От СССР к России. История неоконченного кризиса. 1964-1994 | страница 52




На рубеже 60-х и 70-х годов советские руководители могли рассчитывать на почти полное единодушие в этом вопросе. Против китайцев ополчились все: диссиденты, фрондисты, интеллектуалы, коммунисты и беспартийные, официальные пропагандисты и военные деятели[51]. Даже те, кто находился в более или менее явной оппозиции политике Брежнева и Политбюро, все равно были противниками Пекина, ибо видели в Китае воспроизведение наиболее безобразных пороков сталинского государства. Эти убеждения рождались и укреплялись под действием выступлений Мао Цзэдуна в защиту Сталина, жестокости китайской «культурной революции», сопровождаемой оголтелым культом вождя.
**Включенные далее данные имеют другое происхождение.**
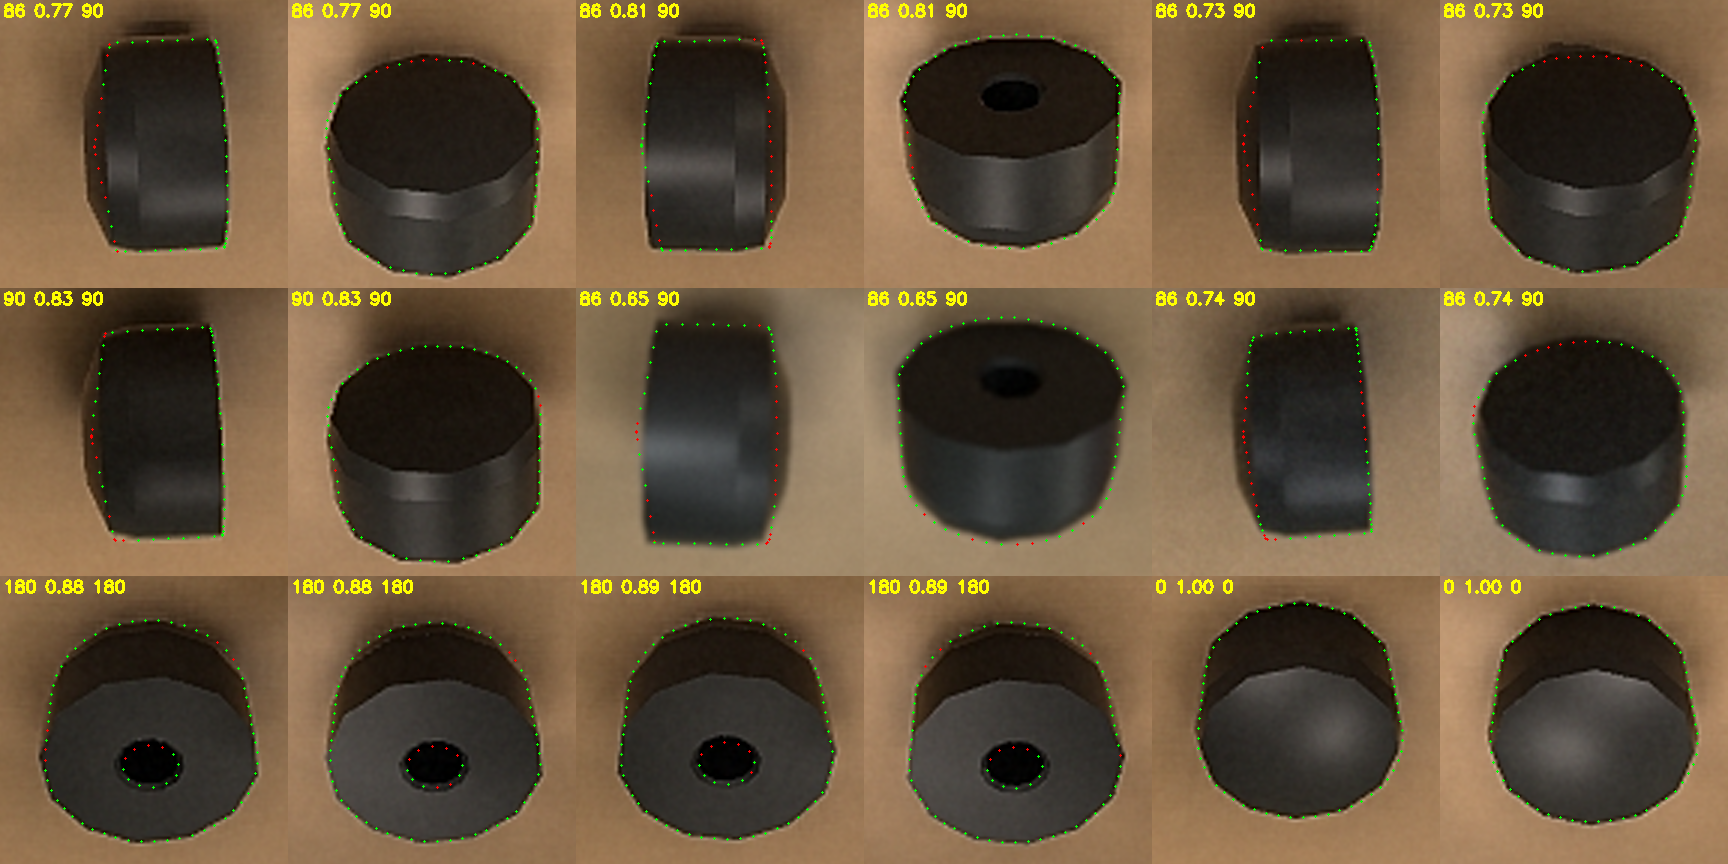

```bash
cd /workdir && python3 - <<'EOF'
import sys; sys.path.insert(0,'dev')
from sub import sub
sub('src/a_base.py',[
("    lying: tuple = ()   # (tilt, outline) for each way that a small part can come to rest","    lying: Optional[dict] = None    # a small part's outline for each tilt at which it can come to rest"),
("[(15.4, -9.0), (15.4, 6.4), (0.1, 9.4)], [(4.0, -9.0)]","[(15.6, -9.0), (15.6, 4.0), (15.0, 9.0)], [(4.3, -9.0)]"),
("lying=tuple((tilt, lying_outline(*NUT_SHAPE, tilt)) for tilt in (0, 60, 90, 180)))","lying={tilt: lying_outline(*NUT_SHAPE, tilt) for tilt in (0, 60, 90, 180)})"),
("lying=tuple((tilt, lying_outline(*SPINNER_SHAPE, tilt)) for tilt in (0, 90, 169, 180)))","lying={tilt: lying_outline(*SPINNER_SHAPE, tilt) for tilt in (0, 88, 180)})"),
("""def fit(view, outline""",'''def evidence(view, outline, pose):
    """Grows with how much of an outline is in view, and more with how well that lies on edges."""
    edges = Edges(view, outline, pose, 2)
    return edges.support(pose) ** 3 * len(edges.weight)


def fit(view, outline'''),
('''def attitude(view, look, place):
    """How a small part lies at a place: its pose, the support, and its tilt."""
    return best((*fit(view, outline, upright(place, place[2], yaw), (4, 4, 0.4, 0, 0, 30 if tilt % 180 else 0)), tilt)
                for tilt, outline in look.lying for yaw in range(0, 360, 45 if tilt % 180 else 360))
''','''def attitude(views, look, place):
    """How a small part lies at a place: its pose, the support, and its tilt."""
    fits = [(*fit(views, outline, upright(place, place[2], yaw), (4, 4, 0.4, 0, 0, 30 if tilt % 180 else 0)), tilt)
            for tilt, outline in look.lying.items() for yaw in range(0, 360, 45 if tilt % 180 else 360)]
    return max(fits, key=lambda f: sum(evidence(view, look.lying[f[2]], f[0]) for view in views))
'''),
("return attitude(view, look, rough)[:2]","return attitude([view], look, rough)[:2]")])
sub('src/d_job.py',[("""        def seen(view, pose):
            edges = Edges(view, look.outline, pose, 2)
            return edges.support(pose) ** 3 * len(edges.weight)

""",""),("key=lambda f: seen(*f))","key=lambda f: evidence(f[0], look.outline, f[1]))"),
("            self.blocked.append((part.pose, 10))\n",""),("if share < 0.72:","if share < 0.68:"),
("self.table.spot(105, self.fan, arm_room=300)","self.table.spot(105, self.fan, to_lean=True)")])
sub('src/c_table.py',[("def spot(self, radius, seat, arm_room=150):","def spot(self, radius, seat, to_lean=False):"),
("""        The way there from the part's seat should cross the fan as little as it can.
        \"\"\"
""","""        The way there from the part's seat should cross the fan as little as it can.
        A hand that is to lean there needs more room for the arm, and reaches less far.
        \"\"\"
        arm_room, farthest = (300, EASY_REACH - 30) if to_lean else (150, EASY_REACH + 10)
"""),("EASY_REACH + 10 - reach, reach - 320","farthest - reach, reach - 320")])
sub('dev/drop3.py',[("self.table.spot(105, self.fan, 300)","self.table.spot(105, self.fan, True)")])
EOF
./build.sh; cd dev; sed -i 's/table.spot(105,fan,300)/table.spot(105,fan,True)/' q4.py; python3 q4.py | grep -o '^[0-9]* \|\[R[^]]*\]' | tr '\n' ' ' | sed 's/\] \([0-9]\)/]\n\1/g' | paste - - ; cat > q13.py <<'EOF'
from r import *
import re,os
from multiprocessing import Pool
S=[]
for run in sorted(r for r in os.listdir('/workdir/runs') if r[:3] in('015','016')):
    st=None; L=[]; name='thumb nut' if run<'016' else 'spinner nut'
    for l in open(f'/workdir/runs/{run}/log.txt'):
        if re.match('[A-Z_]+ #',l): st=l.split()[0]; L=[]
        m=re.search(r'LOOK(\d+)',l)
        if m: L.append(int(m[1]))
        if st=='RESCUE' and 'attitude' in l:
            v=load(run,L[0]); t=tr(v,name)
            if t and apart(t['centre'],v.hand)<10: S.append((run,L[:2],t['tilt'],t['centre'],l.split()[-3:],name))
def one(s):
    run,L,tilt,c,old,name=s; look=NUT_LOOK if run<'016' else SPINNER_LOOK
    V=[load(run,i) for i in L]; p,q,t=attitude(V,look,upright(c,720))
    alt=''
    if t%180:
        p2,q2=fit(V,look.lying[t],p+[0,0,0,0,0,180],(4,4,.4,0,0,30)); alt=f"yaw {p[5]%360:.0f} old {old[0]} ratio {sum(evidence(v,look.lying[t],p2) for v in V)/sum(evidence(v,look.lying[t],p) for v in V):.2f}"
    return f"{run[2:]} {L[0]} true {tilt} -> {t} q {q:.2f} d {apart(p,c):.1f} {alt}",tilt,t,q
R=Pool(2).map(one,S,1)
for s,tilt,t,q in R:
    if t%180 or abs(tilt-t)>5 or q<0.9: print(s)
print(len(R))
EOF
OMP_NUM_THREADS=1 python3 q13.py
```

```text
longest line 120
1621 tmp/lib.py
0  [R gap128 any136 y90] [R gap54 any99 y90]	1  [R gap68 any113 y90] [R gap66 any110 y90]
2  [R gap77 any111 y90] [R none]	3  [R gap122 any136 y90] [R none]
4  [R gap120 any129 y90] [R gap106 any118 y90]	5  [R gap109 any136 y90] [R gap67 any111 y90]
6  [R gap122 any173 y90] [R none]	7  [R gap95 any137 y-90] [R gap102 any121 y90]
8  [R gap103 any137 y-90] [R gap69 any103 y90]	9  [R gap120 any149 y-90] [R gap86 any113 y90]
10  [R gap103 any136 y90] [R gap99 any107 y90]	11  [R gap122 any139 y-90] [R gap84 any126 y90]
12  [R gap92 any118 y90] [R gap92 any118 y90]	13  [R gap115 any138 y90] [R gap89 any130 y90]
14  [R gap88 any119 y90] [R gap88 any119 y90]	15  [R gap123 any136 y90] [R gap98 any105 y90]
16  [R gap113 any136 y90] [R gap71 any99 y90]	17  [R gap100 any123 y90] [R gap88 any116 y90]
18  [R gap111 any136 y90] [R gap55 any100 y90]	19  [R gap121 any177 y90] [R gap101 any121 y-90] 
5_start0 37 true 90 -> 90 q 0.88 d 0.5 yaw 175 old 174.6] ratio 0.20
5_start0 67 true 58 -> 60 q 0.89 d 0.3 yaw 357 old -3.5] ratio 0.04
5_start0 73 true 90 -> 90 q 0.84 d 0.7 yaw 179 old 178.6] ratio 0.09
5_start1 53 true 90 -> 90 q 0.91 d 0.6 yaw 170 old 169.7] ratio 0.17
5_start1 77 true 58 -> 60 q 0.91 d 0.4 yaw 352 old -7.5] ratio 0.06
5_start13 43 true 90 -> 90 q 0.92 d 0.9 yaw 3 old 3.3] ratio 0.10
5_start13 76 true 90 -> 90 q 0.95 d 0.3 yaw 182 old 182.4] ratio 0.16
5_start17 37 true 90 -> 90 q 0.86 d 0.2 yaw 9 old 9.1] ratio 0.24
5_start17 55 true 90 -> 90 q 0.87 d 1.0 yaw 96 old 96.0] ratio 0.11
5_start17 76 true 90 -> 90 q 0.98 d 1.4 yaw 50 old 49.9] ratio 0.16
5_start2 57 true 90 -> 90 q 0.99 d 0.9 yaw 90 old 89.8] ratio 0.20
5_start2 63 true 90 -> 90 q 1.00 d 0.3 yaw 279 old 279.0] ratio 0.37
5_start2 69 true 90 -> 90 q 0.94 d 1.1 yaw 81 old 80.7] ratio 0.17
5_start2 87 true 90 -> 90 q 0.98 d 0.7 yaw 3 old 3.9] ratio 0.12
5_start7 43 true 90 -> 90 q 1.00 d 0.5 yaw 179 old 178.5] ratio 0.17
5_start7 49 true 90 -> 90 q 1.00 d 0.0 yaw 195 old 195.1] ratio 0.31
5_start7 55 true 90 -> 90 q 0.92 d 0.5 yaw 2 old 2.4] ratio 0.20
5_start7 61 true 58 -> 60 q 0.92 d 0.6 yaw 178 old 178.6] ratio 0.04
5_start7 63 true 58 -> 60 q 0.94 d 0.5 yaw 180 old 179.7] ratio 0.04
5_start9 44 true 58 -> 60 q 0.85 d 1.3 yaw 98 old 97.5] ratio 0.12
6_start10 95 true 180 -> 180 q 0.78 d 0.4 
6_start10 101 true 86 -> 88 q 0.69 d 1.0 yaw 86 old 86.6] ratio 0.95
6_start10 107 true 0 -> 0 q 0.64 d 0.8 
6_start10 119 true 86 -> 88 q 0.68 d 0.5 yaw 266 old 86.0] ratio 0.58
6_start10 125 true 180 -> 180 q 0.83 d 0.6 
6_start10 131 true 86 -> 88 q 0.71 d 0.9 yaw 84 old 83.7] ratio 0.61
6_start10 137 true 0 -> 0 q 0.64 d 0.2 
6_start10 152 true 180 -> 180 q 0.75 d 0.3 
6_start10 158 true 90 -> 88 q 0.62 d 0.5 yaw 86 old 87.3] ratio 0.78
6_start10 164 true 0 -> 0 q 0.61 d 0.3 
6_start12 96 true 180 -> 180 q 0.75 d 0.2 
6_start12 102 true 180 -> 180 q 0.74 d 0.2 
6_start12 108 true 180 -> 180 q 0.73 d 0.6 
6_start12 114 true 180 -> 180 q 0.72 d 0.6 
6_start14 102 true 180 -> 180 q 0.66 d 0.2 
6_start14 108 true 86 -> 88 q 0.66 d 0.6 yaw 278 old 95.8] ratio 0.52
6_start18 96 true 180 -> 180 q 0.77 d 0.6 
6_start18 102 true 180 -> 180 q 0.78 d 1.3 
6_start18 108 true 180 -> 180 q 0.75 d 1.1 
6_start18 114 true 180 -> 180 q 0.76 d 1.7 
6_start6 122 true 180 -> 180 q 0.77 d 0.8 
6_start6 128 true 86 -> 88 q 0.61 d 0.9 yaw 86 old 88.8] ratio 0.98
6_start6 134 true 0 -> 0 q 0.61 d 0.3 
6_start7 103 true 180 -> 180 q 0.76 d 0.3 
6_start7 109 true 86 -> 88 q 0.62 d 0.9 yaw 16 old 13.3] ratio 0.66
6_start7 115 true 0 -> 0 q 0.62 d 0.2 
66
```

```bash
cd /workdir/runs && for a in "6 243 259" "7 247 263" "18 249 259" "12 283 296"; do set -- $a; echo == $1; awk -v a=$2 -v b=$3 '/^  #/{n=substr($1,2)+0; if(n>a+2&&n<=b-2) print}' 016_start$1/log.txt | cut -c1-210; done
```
Для реформистов, еще действовавших в КПСС, полемика с Пекином стала поводом, чтобы выступить против многочисленных пережитков сталинизма в СССР, /59/ стимулируемых консервативной политикой Брежнева[52]. В 1970 году против Китая были настроены все те, кто впоследствии стал наиболее известным деятелем внутреннего диссидентства. Некоторые из них будут вынуждены потом затушевывать свои позиции. Но когда конфликт разразился, они в самых жестких выражениях, без тени сомнения, клеймили маоизм как основного врага[53]. К тому же в Пекине, будто зеркально отраженные, возникали антирусские и националистические настроения, лишь подогревавшие неприязнь к Китаю. В условиях, когда руководители СССР видели возникающую на восточных границах страны новую угрозу, а нарождающееся широкое общественное мнение склонно было поддержать их в этом, появилась необходимость в идеологии, способной обеспечить в стране единодушие в антикитайской политике. Такую массовую идеологию, безусловно, нельзя было найти ни в диспутах, проводившихся на совещаниях коммунистических партий, ни в пропагандистских опусах, на все лады интерпретировавших ленинизм. Как и в другие критические моменты послереволюционной истории, путь прокладывала единственная альтернативная идеология, оказывавшаяся действенной в самых сложных ситуациях: это патриотизм или, проще говоря, национализм[54].


Мы должны будем вернуться к этим вопросам в силу чрезвычайного воздействия их на последующее развитие событий, которыми мы займемся. Но кое-что следует сказать уже сейчас. Те, кто вращался в то время в различных политических кругах советского общества, несомненно, могли отметить новый аспект: в политических беседах опять зазвучал гордый имперский мотив русской истории. Но, в отличие от сталинских времен, он звучал не в поддержку революционных или вообще советских доводов, но, напротив, взамен и в противовес им. Как ни парадоксально, но это можно было наблюдать как в политических кругах, так и на «кухне» рождающейся оппозиции. Поэтому понятны замешательство и растерянность правящих группировок страны, сталкивающихся с непривычностью подобных настроений, по сути поддерживавших их политику, но отвергавших ее официальное обоснование.